Aware of the risks of irresponsible drinking of alcohol such as causing problems to one’s health, work, life, family or social relationships, Nile Breweries is moving a step ahead to advise the consumers on responsible drinking. The campaign will involve placing of electronic billboards on major road points to constantly remind the people to beware of the danger of irresponsible drinking and the effects of drinking and driving.

The campaign will roll out by erecting a number of billboards in high traffic points in Kampala to remind motorists about the dangers of being behind the wheel while drank, says Nick Jenkinson, managing director of Nile Breweries Limited.
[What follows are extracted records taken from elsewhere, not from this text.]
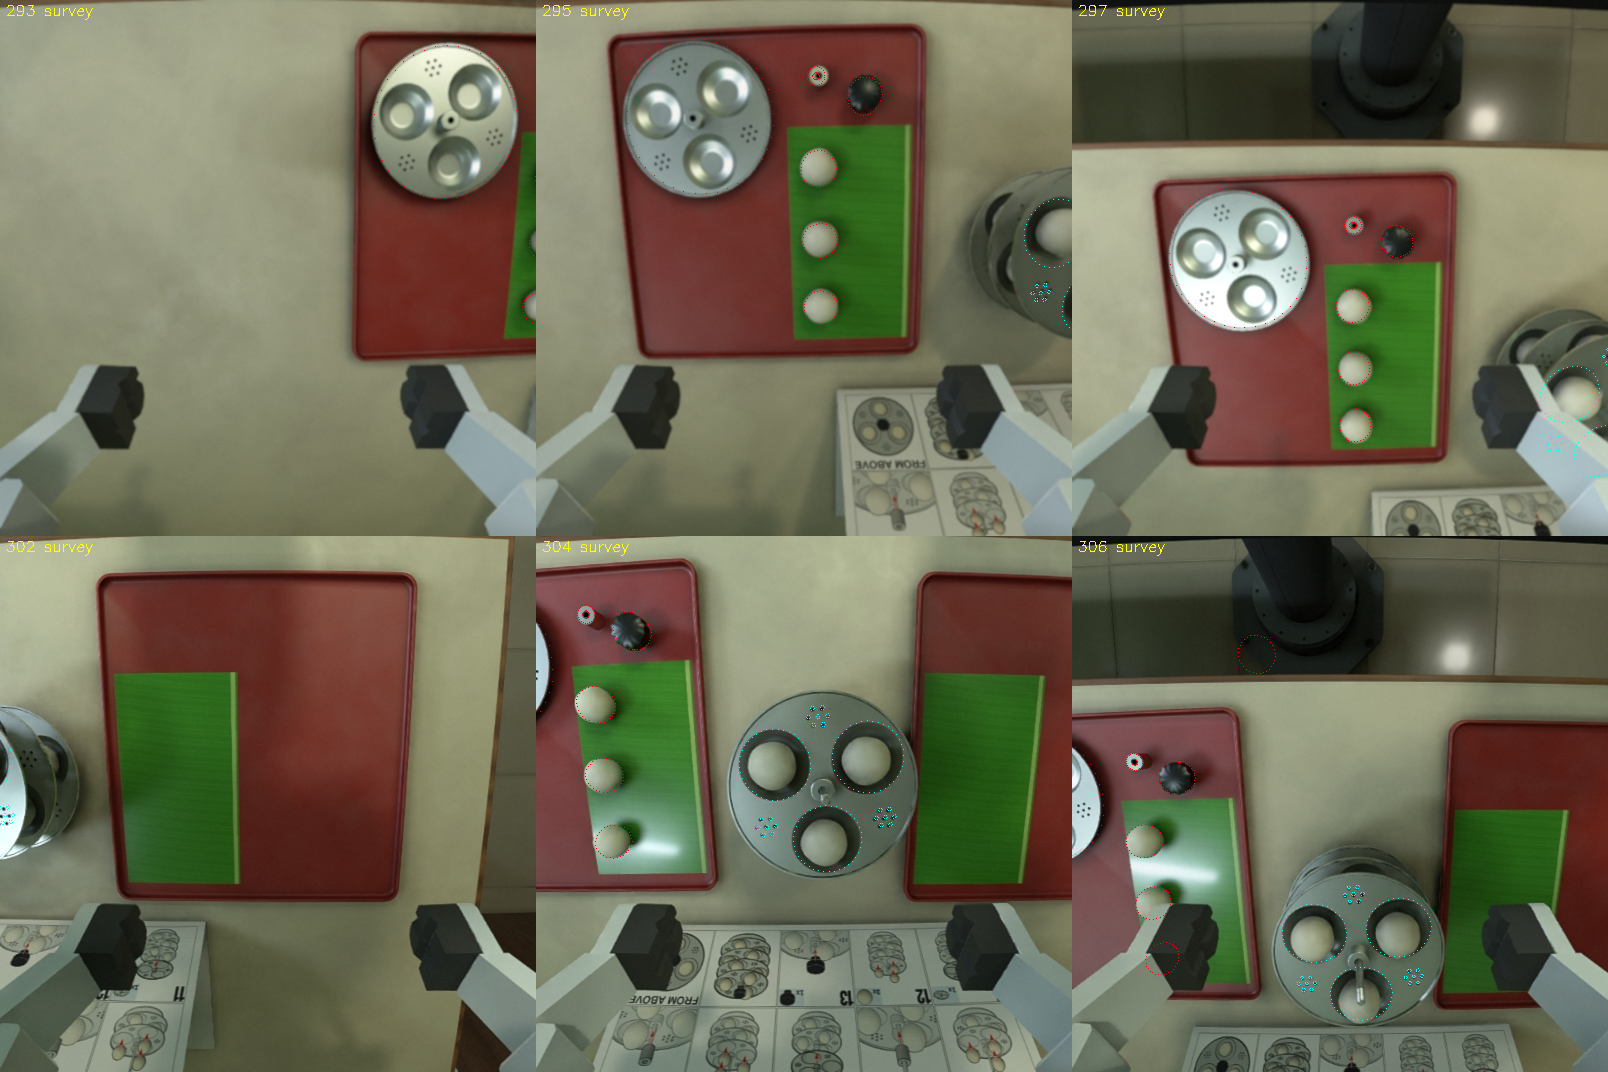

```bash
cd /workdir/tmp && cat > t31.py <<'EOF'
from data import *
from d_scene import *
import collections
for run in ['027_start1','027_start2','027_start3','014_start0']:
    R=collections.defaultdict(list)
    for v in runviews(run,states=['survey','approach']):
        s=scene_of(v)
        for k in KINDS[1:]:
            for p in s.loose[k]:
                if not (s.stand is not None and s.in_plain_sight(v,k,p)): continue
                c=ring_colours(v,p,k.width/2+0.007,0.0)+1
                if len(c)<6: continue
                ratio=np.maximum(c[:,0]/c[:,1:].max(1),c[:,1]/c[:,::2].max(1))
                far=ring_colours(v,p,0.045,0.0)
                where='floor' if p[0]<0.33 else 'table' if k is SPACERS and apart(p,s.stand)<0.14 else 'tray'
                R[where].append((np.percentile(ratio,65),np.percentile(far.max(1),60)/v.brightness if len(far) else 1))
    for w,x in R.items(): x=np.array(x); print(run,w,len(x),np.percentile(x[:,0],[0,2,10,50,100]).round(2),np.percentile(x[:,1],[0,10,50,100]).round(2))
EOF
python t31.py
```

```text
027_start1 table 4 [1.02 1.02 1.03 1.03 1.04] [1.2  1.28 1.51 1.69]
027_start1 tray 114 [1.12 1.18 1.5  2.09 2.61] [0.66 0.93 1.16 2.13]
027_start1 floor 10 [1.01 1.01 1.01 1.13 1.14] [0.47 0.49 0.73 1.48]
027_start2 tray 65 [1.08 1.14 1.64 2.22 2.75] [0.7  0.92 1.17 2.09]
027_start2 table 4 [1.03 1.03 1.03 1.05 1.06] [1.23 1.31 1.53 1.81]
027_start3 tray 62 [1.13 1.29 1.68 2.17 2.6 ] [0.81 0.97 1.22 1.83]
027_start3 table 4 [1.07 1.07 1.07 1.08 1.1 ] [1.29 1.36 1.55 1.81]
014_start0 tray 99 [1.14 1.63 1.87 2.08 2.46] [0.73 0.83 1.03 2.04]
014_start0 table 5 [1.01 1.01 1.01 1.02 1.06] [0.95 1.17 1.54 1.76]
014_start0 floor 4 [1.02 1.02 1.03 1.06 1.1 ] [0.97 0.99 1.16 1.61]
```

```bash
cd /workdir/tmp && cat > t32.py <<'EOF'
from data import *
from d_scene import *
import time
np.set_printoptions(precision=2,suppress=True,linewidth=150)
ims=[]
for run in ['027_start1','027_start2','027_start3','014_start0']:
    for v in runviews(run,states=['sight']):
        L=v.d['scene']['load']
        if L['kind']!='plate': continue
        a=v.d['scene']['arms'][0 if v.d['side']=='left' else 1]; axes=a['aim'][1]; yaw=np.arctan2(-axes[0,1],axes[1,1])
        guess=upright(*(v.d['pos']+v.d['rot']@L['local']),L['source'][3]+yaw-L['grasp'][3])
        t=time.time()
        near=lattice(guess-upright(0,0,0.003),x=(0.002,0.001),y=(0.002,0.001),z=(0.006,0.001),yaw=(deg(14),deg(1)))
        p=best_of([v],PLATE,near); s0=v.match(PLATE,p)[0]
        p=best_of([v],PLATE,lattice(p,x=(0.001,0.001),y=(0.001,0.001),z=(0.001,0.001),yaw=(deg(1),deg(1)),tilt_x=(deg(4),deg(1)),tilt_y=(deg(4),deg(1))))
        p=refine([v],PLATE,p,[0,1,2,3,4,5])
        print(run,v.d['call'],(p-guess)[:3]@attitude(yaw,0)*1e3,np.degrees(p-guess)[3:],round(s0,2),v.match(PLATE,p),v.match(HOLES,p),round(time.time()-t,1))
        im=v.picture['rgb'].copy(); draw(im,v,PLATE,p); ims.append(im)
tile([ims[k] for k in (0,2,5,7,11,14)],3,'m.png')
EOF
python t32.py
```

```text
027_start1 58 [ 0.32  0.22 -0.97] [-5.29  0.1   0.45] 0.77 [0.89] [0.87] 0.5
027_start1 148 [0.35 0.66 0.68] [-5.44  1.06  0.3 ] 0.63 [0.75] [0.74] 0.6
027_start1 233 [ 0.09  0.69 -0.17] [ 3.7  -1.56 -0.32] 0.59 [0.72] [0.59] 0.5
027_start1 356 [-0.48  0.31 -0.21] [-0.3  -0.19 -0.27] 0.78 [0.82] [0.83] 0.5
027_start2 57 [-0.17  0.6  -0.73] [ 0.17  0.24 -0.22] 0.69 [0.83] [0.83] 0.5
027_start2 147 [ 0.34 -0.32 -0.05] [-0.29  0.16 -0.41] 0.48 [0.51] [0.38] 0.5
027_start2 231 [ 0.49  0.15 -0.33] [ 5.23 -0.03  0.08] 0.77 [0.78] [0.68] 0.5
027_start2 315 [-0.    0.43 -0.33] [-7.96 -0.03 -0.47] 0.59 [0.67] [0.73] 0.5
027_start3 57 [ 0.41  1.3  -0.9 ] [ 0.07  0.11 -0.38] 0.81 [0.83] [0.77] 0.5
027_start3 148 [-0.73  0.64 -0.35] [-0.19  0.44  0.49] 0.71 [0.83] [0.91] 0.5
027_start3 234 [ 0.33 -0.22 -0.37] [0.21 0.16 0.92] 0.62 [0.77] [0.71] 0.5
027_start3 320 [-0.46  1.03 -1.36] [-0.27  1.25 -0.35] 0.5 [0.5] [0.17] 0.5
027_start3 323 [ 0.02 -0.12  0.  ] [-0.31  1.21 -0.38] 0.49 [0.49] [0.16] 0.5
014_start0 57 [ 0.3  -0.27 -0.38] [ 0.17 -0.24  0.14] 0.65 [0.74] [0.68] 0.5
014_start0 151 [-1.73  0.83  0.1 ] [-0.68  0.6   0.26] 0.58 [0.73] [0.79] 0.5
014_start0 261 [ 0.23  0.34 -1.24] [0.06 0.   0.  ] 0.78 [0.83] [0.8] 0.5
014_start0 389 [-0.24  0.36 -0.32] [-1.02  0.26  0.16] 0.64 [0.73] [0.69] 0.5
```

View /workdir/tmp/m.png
According to Jenkinson, the campaign is not only about drink-driving but there are other areas of concern such as health, pregnant women and reckless advertising of alcohol to underage people. Nile Breweries has started a website ( that will teach people about the risks and benefits of taking alcohol.

During the launch, Primary Health Care state minister, James Kakooza, said that whereas moderate  drinking of alcohol is acceptable in many societies in Uganda, the abuse and misuse of alcohol imposes a heavy burden of health, social and economic effects that may interfere with the individuals personal, family and professional life and the community.

One of the major social impacts is the loss of life and injuries resulting from drink driving, says Kakooza.

According to the minister in Kampala City alone where so much driving is witnessed, an analysis of eight police stations that include CPS, Jinja Road, Katwe, Old Kampala, Kawempe, Kiira Road and Wandegeya shows a monthly fatal accidents that range between 20 and 30 are related to drink driving. He called for imposing of heavy penalties on those who drink and drive; and the police use of random, targeted and selective breath testing to stem the phenomenon of drink-driving.

Information from World Health Organisation (WHO) indicates that drinking and driving increases the risk of an accident and the likelihood that death or a serious injury will result. The risk of involvement in an accident increases significantly above blood alcohol concentration (BAC) levels of 0.04 gram per decilitre (g/dl). A blood alcohol concentration limit of less than or equal to 0.05 g/dl is recommended for the general population.

Research by WHO indicates that a driver with a blood alcohol concentration (BAC) of 80mg/100ml blood is 2.7 times more likely to be involved in an accident compared to a driver at zero BAC.  Anecdotal evidence suggests motorcyclists may be at even greater crash risk than drivers at the same BAC.

Jenkinson, took a swipe at the manufacturers of unsafe and cheap alcohol calling on authorities to regulate them. He said the government should address low prices of alcohol.

In Uganda, the tested blood alcohol concentration level for drivers should not exceed 80 ml in 100 decilitres. At the same time the breath should not be more than 30ml in 80 dl of breath.

WHO recently ranked Ugandans the lead alcohol consumers in the world with an average person drinking 17.5 litres of alcohol per year.